Lawrence Owen: Something prevents Chris Ballard from attending the draft and the Colts hire Ryan Grigson as the stand in.
Peyton Smith: Missing out on a talented crop of 1st round defensive lineman, the name of the game today is to get after the QB, and the Colts have to capitalize and make use of that. Taking a running back with any day 1 or 2 picks would also hurt.
Zach Sears: My nightmare two-day scenario would most likely be seeing the Colts select wide receiver Marquise Brown while selecting cornerback back Julian Love 34th overall and safety Taylor Rapp 59th overall. Also, not addressing the trenches in any way, which would be completely uncharacteristic from Chris Ballard.
Question Four: Who is one sleeper player the Colts could draft at pick 26?
Ben Pfeifer: Though Andrew Luck is locked up for many years, drafting his replacement in Kyler Murray wouldn’t be the worst idea (I’m kidding, calm down). Seriously, drafting at tight end in the first round isn’t as far-fetched as it may initially seem. T.J. Hockenson and Noah Fant are top 15 type talents and if either falls to 26, Chris Ballard may have to bite. Even if neither of those is in play, a player like Irv Smith Jr. could catch the Colts’ eye, giving Andrew Luck another weapon to play with.
Maxx Hotton: I see a bunch of the comments on Colts mock drafts that have us taking a receiver almost daily all saying the same thing, “you’re crazy, Ballard isn’t Girgson, no chance he takes a WR round one!” or something to that avail. Although I too don’t think it’s likely, there’s a chance, as Ballard will take the best player available no matter what. There’s a decent chance much of the best defenders are off the board at 26, guys like Wilkins, Tillery, Murphy, Sweat, Burns, Ferrell could all be off the board before 20.
If that happens there’s going to be a glut at a certain position, WR, now with two picks in eight slots, the Colts could afford to take a WR off the top, and then still gain one of the best defenders left on the board after that. However, when you look at the teams behind them, a lot of them would likely take WR help, Oakland, New England, Arizona, Green Bay, and even Kansas City with Hill’s future up in the air. There’s a decent chance they would capitalize on the best receivers left as well, so if you’re the Colts it might be worth the risk to take the best player available and then grab a top defender at 34. Why Brown?
The Colts have shown great interest in the Ole Miss product who shows strong hands and route running ability, he’s phenomenal after the catch and could be a nightmare in the screen game for opposing teams, which is something Reich would love in 2019. Brown shrugged off concerns about his athleticism or ability to beat outside press late in the season and in the combine, showing he has what it takes to produce in any role at the pro level.

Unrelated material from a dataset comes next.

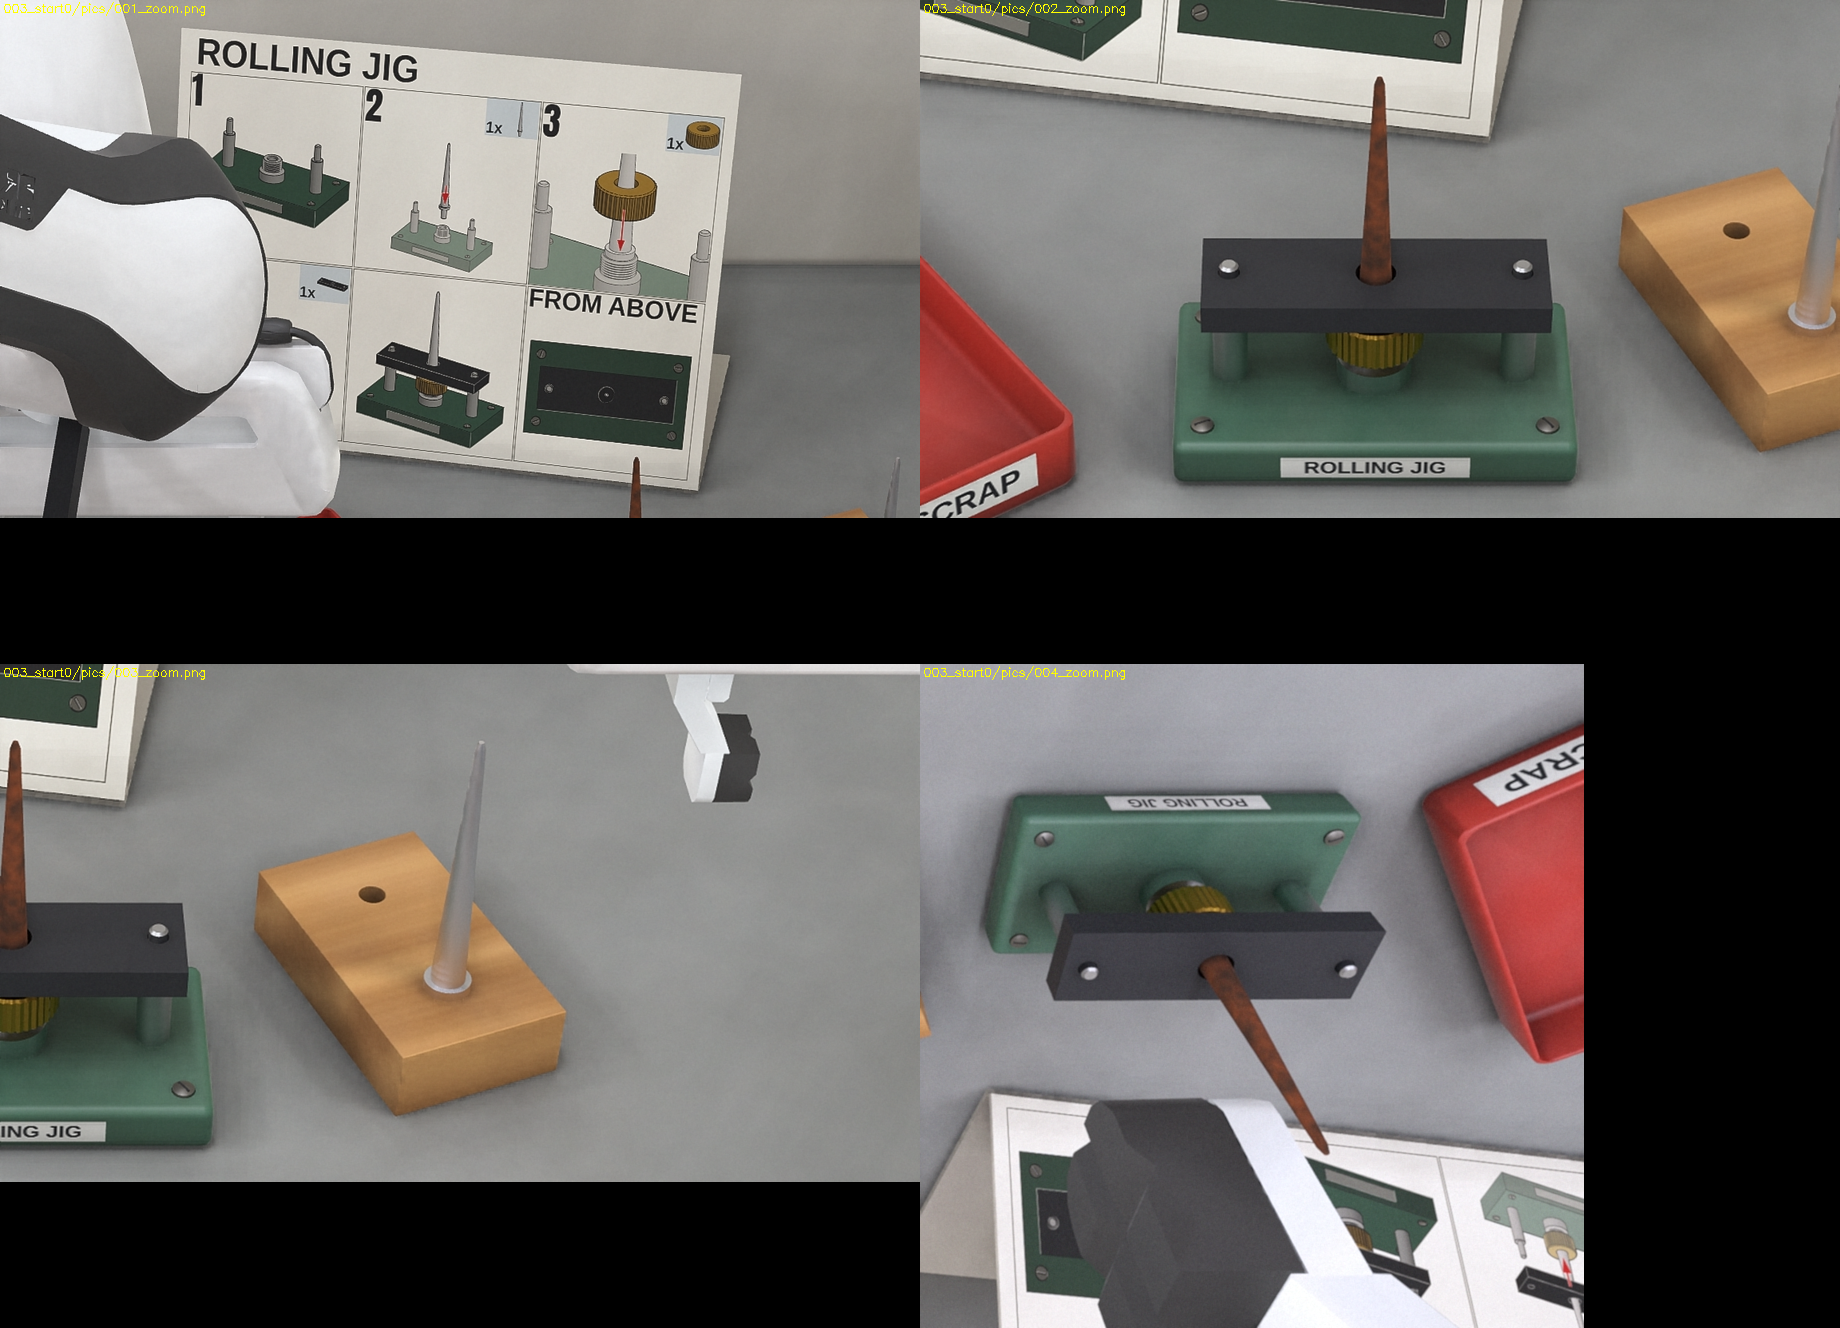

Don’t be surprised to hear Brown’s name called later this month if defenders go early on day one.
Lawrence Owen: No one thinks anyone is going to grab Jeffery Simmons in the first round due to his torn ACL, not to mention His altercation with a woman in 2016, where he was found repeatedly beating a woman. If Ballard thinks his past transgressions are behind him, (he’s taken chances on this type before after thoroughly investigating them) it’s possible even with Simmons injury Ballard could take him at 26. His pure talent has him as a top 10 player in this draft in my books. Looking long term, you take that kind of talent, even if he has to sit a lot of his first year, to heal and rehabilitate that knee.
Peyton Smith: I don’t think the Colts will turn any heads with their 26th pick, but with 34 and 59 I think they very well could. A player that would seem to fit the bill of a Frank Reich style offense is Andy Isabella. Running a 4.31 at the NFL combine he is an X factor type weapon in the screen game and his route running and fearlessness make him a great option in the middle of offenses. Another player is Germaine Pratt. The converted safety who flies around and makes plays at the linebacker position seems to fit the relentlessly fast and swarming style of Colts’ defense.
Zach Sears: Someone I wouldn’t be surprised if the Colts somehow select would be offensive tackle Jonah Williams preparing for the future to replace the aging yet still elite Anthony Castanzo giving the Colts a viable option given an injury into the season or when the time to replace Castanzo comes.